In approaching a problem a Marxist should see the whole as well as the parts. A frog in a well says, “The sky is no bigger than the mouth of the well.” That is untrue, for the sky is not just the size of the mouth of the well. If it said, “A part of the sky is the size of the mouth of a well”, that would be true, for it tallies with the facts. What we say is that in one respect the Red Army has failed (that is, it has failed to maintain its original positions) – but in another respect it has won a victory (that is, in executing the plan of the Long March). In one respect the enemy won a victory (that is, in occupying our original positions) – but in another respect he has failed (that is, failed to execute his plan of “encirclement and suppression” and of “pursuit and suppression”). That is the only appropriate formulation, for we have completed the Long March.
Speaking of the Long March, one may ask, “What is its significance?” We answer that the Long March is the first of its kind in the annals of history, that it is a manifesto, a propaganda force, a seeding-machine.
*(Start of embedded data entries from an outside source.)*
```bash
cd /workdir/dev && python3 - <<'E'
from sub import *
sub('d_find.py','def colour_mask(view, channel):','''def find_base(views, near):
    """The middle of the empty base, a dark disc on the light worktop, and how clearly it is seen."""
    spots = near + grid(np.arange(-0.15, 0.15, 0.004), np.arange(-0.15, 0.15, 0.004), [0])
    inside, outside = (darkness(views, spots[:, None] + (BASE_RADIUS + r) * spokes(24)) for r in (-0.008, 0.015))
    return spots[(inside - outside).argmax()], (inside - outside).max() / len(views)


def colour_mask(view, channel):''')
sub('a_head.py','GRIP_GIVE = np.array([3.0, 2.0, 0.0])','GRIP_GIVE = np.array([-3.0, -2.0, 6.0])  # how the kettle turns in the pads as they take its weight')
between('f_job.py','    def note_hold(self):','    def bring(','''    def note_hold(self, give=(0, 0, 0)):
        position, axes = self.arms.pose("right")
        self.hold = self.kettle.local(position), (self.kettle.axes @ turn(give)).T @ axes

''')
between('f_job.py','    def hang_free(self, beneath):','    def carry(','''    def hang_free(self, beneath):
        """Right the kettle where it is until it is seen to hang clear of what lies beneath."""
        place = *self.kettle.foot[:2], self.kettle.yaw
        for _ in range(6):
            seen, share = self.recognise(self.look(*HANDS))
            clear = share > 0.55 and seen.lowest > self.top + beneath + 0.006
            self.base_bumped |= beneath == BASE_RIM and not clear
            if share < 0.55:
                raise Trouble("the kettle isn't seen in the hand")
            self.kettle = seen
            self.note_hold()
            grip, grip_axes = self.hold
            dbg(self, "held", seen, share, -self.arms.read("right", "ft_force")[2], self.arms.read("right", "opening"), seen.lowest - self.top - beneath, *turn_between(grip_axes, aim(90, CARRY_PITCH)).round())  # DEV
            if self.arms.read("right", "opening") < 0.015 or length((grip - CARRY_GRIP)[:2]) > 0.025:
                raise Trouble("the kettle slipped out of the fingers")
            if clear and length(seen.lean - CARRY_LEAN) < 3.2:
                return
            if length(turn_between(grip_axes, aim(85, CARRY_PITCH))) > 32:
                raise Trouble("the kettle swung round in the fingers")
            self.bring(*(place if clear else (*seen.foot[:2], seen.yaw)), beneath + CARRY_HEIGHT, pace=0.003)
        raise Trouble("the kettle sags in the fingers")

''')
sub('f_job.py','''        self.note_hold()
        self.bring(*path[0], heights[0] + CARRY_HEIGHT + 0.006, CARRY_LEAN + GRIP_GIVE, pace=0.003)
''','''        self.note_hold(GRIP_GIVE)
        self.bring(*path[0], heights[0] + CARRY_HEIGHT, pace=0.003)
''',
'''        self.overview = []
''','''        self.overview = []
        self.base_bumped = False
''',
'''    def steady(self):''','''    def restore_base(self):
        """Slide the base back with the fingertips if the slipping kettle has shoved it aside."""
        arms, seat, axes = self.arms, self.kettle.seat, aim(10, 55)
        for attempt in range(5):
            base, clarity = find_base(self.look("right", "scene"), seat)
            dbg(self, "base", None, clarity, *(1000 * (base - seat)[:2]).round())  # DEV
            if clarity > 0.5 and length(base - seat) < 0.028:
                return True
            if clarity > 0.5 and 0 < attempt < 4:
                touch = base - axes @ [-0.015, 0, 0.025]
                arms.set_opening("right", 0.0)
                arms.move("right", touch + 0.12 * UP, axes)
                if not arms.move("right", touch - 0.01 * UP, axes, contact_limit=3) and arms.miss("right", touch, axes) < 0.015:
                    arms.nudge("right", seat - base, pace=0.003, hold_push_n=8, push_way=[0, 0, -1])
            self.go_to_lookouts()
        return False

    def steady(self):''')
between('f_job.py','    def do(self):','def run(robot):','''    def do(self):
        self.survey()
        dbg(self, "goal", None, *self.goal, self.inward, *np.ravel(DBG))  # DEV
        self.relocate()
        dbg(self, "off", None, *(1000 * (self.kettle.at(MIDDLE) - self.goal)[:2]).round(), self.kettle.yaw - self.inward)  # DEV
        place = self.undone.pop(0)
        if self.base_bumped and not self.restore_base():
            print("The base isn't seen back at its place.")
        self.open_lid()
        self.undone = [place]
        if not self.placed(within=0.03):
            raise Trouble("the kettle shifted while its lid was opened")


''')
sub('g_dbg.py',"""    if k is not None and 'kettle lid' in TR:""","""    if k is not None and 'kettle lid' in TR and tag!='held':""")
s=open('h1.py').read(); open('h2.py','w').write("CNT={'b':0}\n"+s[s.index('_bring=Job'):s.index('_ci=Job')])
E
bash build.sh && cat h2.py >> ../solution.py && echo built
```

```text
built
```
Since Pan Ku divided the heavens from the earth and the Three Sovereigns and Five Emperors reigned, has history ever witnessed a long march such as ours? For 12 months we were under daily reconnaissance and bombing from the skies by scores of planes, while on land we were encircled and pursued, obstructed and intercepted by a huge force of several hundred thousand men, and we encountered untold difficulties and dangers on the way; yet by using our two legs we swept across a distance of more than 20,000 li [approximately 1,500 kilometres] through the length and breadth of 11 provinces.
Let us ask, has history ever known a long march to equal ours? No, never. The Long March is a manifesto. It has proclaimed to the world that the Red Army is an army of heroes, while the imperialists and their running dogs, Jiang Jieshi and his like, are impotent. It has proclaimed their utter failure to encircle, pursue, obstruct and intercept us. The Long March is also a propaganda force. It has announced to some 200 million people in eleven provinces that the road of the Red Army is their only road to liberation. Without the Long March, how could the broad masses have learned so quickly about the existence of the great truth which the Red Army embodies? The Long March is also a seeding-machine. In the 11 provinces it has sown many seeds which will sprout, leaf, blossom and bear fruit, and will yield a harvest in the future.
In a word, the Long March has ended with victory for us and defeat for the enemy. Who brought the Long March to victory? The Communist Party. Without the Communist Party, a long march of this kind would have been inconceivable. The Chinese Communist Party, its leadership, its cadres and its members fear no difficulties or hardships. Whoever questions our ability to lead the revolutionary war will fall into the morass of opportunism.”